You aren't libertarians. You're the future recipients of Chase Oliver's monkeypox infections (that would be, for those who identify as Stupid, because you ideologically can't stop buttfucking each other for two weeks).
Lol
You don't have a clue about individualism, libertarianism, personal responsibility, or anything of the sort. You're just another statist.
And then there's this:
Yes, with a wink wink nudge nudge, we won't enforce it, we haven't been enforcing it, so don't do it, wink wink nudge nudge.
Spare the rod and spoil the child.
So now they handed him the drinks and cajoled him into the river? Nobody is claiming that in the article above.
You don't have the receipts to say he didn't buy and pour the alcohol himself and, yes, the description is pretty clearly 'cajoled'.
Again, your retarded sperg dunking aside, whether you head off to Hanover or Dartmouth yourself and impose your will as the law of the land or pay off the University and/or the parents not to discipline the kids (selectively) despite written law or rule, the whole thing is stupid, pseudo-libertarian, false-hope, wish casting, clickbait.
Except it's not "selective enforcement."
This frat literally just came off a suspension.

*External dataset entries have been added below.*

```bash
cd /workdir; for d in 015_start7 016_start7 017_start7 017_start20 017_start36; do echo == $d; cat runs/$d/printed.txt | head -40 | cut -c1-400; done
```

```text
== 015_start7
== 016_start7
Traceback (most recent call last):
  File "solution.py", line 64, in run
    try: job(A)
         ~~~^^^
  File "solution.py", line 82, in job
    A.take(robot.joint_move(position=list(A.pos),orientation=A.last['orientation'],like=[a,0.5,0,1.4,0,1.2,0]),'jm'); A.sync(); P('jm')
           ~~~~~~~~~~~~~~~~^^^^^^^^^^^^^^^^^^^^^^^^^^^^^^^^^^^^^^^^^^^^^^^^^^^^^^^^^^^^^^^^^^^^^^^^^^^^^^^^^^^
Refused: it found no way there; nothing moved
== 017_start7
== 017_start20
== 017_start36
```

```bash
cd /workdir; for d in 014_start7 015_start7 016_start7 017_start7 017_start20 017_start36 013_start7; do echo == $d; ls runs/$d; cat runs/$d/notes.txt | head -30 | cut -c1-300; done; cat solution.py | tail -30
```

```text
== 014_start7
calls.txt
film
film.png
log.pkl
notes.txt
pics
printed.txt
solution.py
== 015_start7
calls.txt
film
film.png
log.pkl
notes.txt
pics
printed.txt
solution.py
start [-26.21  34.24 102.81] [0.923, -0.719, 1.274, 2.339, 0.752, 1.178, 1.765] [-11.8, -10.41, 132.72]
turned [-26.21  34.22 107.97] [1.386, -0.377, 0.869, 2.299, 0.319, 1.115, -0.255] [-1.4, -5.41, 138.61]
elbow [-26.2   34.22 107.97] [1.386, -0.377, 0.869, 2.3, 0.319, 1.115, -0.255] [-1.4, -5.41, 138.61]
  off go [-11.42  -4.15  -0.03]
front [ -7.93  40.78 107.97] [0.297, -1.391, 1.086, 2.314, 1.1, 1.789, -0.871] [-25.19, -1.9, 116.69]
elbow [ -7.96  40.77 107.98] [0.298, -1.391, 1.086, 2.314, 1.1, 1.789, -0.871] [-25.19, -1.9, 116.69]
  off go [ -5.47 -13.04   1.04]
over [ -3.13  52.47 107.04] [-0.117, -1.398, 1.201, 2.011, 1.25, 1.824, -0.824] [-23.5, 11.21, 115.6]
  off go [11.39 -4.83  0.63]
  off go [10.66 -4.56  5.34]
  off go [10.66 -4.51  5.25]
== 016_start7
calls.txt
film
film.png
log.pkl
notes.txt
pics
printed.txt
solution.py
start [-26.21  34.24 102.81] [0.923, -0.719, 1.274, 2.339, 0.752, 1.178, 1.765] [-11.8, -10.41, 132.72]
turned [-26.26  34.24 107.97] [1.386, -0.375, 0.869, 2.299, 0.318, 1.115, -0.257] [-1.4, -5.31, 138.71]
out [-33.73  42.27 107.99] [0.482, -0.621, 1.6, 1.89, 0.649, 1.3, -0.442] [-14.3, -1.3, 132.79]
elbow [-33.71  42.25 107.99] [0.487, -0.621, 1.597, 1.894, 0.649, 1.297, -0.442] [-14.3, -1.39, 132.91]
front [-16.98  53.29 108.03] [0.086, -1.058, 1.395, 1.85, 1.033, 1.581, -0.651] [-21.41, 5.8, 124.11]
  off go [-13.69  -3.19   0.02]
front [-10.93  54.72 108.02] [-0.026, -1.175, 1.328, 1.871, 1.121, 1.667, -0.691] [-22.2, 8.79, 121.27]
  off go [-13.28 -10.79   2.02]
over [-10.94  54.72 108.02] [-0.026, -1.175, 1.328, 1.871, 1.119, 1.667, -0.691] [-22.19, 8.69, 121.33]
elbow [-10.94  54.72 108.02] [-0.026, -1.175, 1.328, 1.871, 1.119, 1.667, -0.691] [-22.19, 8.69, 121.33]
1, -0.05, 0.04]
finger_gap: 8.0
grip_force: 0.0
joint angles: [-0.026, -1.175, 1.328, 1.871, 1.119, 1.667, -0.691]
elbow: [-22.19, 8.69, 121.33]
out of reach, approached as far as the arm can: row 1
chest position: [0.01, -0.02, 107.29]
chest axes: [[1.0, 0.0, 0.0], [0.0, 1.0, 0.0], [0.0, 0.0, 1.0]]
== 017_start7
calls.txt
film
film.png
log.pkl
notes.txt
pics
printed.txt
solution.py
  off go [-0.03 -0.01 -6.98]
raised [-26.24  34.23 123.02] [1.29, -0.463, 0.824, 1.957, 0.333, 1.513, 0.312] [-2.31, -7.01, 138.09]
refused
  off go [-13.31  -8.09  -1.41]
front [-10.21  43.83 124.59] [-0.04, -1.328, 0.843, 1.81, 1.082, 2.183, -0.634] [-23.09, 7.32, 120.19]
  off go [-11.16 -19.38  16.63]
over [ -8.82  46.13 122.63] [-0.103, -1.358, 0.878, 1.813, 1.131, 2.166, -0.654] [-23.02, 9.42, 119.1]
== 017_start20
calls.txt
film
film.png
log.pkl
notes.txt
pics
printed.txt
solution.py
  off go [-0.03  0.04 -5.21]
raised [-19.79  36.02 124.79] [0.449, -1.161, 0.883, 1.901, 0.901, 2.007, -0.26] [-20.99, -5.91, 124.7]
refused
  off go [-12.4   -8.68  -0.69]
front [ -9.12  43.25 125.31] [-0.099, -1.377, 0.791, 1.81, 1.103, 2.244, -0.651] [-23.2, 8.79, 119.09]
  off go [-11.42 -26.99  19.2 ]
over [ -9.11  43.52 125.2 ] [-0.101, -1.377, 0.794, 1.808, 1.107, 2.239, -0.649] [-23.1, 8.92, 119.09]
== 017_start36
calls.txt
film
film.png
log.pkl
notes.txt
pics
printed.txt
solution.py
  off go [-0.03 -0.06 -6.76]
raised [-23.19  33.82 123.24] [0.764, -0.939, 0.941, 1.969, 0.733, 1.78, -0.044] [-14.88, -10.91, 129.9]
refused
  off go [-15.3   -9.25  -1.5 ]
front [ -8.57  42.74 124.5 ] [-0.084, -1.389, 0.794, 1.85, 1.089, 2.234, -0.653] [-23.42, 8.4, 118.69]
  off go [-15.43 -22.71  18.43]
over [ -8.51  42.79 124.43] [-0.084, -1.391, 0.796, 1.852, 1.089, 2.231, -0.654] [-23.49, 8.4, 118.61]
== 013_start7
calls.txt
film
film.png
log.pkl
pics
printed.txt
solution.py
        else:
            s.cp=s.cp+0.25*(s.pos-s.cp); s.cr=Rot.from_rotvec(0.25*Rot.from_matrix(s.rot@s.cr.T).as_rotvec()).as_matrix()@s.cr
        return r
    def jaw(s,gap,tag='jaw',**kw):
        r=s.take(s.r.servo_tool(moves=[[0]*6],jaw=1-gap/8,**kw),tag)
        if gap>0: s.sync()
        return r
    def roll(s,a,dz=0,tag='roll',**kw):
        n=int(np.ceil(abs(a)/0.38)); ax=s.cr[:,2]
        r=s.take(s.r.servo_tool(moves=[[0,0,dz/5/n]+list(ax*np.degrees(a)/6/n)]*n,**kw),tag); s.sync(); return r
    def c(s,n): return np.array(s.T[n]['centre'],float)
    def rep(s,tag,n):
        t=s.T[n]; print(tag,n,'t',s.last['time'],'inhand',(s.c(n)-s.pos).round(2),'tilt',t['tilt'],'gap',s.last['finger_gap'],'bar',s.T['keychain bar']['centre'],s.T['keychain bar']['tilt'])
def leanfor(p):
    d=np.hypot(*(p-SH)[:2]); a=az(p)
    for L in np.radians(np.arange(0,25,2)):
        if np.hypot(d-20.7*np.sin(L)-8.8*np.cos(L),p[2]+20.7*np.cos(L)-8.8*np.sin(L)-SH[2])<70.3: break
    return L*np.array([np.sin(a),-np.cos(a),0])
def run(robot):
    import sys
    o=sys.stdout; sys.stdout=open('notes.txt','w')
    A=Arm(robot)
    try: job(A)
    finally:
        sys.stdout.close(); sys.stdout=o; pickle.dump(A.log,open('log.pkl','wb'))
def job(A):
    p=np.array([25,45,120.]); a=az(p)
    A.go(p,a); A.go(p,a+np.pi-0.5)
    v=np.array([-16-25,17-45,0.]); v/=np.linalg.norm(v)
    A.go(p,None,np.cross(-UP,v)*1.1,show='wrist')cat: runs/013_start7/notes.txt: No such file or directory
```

This is a "repeat offender."
“My body, my choice”, unless I get drunk and fall in the river. The exceptions to MBMC continue to grow.
"Literally every frat provides alcohol to underage ppl. To charge them with this and then frame it as their fault is unfair. The event was tragic and heartbreaking. This frames the issue wrong."
I don't think you're making the point you wanted.
The students should know better to drink heavily on the quad and sleep in class.
That way, they won't have any problems.
Jang, whose family confirmed to the police that he could not swim
OK, full stop. What first world citizen can't swim? Seriously, how sheltered and coddled are these infants?
Should one float the idea that all people should be taught to swim?
Swimming is white supremacy.
Did he even know how to do the breast stroke with his girlfriend?